1. Клейнмихель Андрей Андреевич (1757/58-1815)- генерал-лейтенант (1812), с 1799 г.-директор 2-го кадетского корпуса; с 1807 г.-шеф Дворянского полка. Известен жестоким обращением с воспитанниками; время его управления по словам М. И. Семевского, является «самым суровым, самым мрачным периодом жизни полка». Отец П. А. Клейнмихеля.

2. Дворянский полк-учебная часть, созданная в 1807 г. для обучения молодых дворян, поступающих на военную службу. С 1855 г.- Константиновский кадетский корпус, с 1859 г.-Константиновское военное училище, с 1894 г.-Константиновское артиллерийское училище.

3. Опера Г. Спонтини, написанная в 1807 г.
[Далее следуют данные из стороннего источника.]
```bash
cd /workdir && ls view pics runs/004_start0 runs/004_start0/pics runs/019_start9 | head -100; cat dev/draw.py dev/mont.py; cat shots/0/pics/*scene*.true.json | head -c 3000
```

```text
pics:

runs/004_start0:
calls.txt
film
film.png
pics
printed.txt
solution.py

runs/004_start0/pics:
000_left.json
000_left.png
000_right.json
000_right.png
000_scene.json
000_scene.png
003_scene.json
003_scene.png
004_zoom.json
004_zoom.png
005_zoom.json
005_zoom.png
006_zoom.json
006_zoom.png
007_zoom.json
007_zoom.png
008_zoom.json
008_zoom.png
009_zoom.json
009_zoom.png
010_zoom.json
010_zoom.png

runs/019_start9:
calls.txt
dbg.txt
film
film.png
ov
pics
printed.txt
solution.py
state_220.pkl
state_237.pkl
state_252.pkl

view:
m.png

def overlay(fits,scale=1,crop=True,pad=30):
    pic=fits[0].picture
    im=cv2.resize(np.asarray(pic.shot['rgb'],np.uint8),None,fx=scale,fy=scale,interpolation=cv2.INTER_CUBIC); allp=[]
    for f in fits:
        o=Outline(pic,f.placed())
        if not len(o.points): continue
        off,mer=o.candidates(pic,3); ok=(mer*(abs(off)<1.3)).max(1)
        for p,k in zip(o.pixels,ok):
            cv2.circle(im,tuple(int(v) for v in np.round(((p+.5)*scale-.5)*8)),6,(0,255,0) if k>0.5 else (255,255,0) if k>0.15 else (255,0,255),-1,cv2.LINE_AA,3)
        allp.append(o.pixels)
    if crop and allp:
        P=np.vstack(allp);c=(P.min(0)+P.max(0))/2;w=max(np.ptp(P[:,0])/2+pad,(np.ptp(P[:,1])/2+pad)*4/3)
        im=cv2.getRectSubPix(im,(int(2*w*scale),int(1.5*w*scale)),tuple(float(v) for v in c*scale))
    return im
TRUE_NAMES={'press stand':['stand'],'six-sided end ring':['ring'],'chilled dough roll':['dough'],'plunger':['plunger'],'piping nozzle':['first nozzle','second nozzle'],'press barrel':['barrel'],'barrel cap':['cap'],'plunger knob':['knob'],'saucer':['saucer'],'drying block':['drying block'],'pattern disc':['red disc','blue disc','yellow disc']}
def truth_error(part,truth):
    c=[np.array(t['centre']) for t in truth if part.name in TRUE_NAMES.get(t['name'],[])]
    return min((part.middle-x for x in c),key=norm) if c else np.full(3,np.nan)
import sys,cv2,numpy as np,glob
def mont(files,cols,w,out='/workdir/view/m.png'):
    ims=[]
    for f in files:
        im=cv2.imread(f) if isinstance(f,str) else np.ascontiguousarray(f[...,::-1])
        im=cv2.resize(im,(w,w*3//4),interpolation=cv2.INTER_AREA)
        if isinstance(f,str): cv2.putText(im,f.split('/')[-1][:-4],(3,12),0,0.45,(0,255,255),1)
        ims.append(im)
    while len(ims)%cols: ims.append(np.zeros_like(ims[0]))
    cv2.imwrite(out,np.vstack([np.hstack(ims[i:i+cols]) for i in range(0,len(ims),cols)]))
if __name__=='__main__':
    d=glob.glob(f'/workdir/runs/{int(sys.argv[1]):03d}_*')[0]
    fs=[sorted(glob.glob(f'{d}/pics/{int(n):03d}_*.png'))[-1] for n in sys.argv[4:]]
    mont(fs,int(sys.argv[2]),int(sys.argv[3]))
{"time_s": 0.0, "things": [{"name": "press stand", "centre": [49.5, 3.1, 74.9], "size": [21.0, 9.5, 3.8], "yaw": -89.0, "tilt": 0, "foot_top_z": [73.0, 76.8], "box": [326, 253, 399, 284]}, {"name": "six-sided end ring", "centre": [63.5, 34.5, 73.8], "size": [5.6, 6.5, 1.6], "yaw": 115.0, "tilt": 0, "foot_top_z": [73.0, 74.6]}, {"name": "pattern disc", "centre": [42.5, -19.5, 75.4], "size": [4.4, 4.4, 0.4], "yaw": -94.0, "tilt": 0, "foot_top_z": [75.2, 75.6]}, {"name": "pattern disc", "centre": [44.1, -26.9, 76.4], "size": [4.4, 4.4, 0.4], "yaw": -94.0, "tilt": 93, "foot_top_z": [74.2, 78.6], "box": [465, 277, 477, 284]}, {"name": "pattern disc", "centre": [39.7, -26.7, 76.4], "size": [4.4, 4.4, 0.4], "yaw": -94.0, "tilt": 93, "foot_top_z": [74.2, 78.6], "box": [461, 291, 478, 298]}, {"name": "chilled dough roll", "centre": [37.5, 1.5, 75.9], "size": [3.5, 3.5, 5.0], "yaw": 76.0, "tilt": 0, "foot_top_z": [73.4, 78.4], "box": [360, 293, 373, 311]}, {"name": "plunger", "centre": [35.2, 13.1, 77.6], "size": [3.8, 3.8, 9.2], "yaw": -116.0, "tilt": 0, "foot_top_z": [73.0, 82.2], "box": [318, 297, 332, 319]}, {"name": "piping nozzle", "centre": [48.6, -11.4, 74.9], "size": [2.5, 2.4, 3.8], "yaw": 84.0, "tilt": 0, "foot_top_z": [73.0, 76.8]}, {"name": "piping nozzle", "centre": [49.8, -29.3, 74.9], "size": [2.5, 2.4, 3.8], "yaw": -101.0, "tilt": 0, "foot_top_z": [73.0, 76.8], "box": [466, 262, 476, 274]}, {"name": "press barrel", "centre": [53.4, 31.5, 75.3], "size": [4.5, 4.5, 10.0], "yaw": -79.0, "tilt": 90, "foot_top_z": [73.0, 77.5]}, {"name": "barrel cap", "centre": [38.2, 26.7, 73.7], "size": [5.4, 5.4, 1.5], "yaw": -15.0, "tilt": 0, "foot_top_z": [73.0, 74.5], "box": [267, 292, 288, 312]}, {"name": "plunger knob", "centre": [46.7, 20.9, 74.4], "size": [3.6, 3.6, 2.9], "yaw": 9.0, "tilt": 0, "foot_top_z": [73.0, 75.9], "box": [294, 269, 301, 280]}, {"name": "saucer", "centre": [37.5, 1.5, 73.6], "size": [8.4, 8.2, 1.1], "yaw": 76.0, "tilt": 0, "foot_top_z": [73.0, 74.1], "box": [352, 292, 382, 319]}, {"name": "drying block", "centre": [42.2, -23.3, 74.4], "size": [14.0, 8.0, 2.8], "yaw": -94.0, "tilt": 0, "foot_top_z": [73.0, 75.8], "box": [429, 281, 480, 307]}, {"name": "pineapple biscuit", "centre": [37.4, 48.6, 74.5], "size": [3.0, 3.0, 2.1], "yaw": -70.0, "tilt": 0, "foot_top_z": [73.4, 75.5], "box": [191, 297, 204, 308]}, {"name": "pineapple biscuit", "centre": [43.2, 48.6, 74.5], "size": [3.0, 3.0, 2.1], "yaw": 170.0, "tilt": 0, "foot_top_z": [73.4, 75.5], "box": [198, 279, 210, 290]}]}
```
По сюжету римский полководец Лициний возвращается триумфатором, одержав победу над галлами. Он любит Юлию, но она в его отсутствие дала обет умирающему отцу стать жрицей Весты. Лициний проникает в храм, где Юлия охраняет священное пламя на алтаре богини. Потрясение встречей с любимым, она забывает об огне, и пламя на алтаре гаснет. Жрицу, нарушившую обет, живой должны замуровать в подземелье. Тщетно Лициний умоляет верховного жреца отменить приговор. Когда Юлия спускается в подземелье и Лициний пытается освободить ее, совершается чудо: молния зажигает потухший огонь на алтаре. Веста простила жрицу и сняла с нее обет безбрачия. Спасен и Лициний, осужденный на казнь за святотатство. Торжественное бракосочетание героев завершает действие.